Why? We’ve heard everything ranging from comments that the C-suite only turns to HR when things go awry to the notion that it’s just not an area of strategic focus for CEOs (i.e. no budget) and more. This couldn’t be more wrong and we’d like to outline why HR tech is primed for change.

After our research around the Office of the CFO (OCFO), we were drawn to HR as we view it as the next function to undergo a well-deserved transition towards being a strategic partner to the CEO. Finance was elevated through unifying disparate financial data sources and providing a single source of truth for business performance. We believe the same transformation will occur for HR when we can build a holistic view on managing the single greatest area of spend for an organization and the core tenet of your business strategy — human capital.

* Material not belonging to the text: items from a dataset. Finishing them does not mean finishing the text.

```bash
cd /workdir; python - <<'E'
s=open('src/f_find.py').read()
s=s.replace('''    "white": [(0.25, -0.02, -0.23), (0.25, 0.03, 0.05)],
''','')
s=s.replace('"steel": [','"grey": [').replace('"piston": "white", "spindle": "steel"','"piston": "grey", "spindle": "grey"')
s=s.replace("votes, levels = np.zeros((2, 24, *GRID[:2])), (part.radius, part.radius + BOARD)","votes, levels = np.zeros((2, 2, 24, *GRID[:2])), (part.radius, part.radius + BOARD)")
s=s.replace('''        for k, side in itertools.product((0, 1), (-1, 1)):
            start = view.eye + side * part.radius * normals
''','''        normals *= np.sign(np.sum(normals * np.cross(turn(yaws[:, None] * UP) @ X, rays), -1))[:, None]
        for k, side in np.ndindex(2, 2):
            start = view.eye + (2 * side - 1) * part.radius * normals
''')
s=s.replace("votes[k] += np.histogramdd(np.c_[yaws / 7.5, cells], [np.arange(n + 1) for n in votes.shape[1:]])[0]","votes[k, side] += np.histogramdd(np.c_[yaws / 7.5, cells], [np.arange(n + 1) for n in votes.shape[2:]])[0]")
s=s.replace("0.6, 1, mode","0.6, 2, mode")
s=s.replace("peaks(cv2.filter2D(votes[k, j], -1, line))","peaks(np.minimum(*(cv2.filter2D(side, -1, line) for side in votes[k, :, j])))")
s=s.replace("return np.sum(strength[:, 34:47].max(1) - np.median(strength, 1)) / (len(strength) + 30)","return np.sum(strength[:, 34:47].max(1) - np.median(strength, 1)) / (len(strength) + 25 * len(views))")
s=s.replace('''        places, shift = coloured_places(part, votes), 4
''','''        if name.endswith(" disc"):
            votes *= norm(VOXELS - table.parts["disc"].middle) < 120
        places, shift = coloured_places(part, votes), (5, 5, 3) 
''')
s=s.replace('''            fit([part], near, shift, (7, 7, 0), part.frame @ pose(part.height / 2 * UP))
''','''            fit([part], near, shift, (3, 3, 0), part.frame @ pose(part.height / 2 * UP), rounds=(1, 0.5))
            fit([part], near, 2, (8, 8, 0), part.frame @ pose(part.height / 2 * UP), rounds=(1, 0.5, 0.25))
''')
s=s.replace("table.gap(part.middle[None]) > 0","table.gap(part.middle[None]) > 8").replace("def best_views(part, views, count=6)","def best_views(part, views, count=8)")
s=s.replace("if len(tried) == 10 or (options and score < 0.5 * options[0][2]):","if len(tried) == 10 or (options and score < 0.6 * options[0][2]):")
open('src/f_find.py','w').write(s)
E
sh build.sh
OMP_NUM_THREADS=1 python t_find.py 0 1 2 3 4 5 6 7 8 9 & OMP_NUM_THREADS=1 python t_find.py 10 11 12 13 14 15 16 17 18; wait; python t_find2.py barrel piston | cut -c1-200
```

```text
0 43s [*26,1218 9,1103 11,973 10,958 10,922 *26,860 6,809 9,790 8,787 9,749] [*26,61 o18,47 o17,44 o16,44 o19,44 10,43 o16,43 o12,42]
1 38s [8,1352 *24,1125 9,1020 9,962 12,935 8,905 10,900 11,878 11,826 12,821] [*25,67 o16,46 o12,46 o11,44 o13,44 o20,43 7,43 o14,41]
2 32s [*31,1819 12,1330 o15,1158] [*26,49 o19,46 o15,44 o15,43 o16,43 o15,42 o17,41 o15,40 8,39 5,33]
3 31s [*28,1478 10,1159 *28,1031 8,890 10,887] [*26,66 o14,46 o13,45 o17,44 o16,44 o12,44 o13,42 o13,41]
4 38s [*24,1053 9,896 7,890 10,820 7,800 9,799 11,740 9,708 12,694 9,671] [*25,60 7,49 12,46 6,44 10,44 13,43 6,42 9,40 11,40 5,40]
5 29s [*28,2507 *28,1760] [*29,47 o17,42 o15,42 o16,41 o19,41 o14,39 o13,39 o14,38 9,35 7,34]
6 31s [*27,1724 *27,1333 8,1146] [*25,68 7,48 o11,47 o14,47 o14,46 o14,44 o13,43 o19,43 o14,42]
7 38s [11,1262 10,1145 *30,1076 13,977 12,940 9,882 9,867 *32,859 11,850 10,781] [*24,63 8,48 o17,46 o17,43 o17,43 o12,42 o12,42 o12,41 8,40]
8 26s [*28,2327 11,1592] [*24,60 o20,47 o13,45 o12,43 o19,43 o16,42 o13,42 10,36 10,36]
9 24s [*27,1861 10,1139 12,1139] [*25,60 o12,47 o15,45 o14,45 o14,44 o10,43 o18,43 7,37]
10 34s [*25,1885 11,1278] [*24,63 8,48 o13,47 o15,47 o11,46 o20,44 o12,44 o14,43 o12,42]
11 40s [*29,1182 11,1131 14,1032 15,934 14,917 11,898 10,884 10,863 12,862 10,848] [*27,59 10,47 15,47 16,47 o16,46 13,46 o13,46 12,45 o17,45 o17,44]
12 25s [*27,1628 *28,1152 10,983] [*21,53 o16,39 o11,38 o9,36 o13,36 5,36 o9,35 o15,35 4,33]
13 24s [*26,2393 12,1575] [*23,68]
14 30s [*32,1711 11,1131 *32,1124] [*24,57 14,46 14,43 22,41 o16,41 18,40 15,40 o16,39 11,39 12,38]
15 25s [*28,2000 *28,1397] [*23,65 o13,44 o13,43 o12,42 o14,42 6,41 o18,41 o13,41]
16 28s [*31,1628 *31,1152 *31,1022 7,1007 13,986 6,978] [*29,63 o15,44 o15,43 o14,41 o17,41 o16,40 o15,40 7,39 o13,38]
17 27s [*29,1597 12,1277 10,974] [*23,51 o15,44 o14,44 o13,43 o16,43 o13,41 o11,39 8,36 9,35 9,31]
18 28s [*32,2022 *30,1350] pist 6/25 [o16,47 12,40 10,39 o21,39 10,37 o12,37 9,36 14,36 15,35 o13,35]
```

Your people strategy is your company strategy. Effective Chief People Officers (CPO) of the future will enable the C-Suite to guide the business through the lens of talent and ensure there is a clear relationship between company strategy, financial performance, and achieving human capital outcomes.

Our vision for the future of HR is one that transitions from a reactive, tactical business function to a proactive, strategic business unit, similar to the shift that other functions like finance and customer success have experienced. Today, HR leaders are focused on execution and don’t have time to build for scale. HR struggles to even report on the business today, let alone forecast and plan. To have credibility in the boardroom, Chief People Officers need data at the foundation of their systems and strategy. Without it, it’s incredibly difficult for CPOs to even explain what they need to execute a strategic goal. The HR discipline will become more integrated with other functions; planning will move from spreadsheets to software to promote collaboration, versioning and reporting; recruiting will be more coupled with sales/marketing and customer success to promote more cohesive brand-building; and improved employee onboarding/training will allow organizations to better understand their employee LTV and ROI.

Recruiting

The core premise of our thesis on the recruiting stack is that talent acquisition organizations of the future will resemble the high performing sales organizations of today. Like the rise of RevOps and DevOps, Recruiting Ops is a requirement and not a luxury, yet there are few tech platforms or operating systems designed for them. In our view, you can map out the various opportunities in recruiting operations to their Go To Market (GTM)/Sales stack counterparts and highlight opportunities for innovation within the stack:

As a subcategory of HR tech, recruiting presents a compelling venture investment category through multiple lenses:

  • Demographic transition: The Congressional Budget Office projects that the working age population in the United States will grow at ~0.4% CAGR through 2053 compared to a ~0.9% growth rate over the past 40 years. This deceleration of growth in the working age population will intensify the demand for talent and provide an impetus for organizations to re-evaluate how they identify and attract key hires moving forward.
  • Relative underinvestment: Compared to the sales and GTM tech stacks, there has been a relative underinvestment within the recruiting vertical, which leaves white space for a killer recruiting company to emerge.
  • Unique talent: Competition for talent remains — especially for unique skills (e.g. AI/ML engineers). Outside of tech, many industries experience high turnover and struggle to hire and retain talent.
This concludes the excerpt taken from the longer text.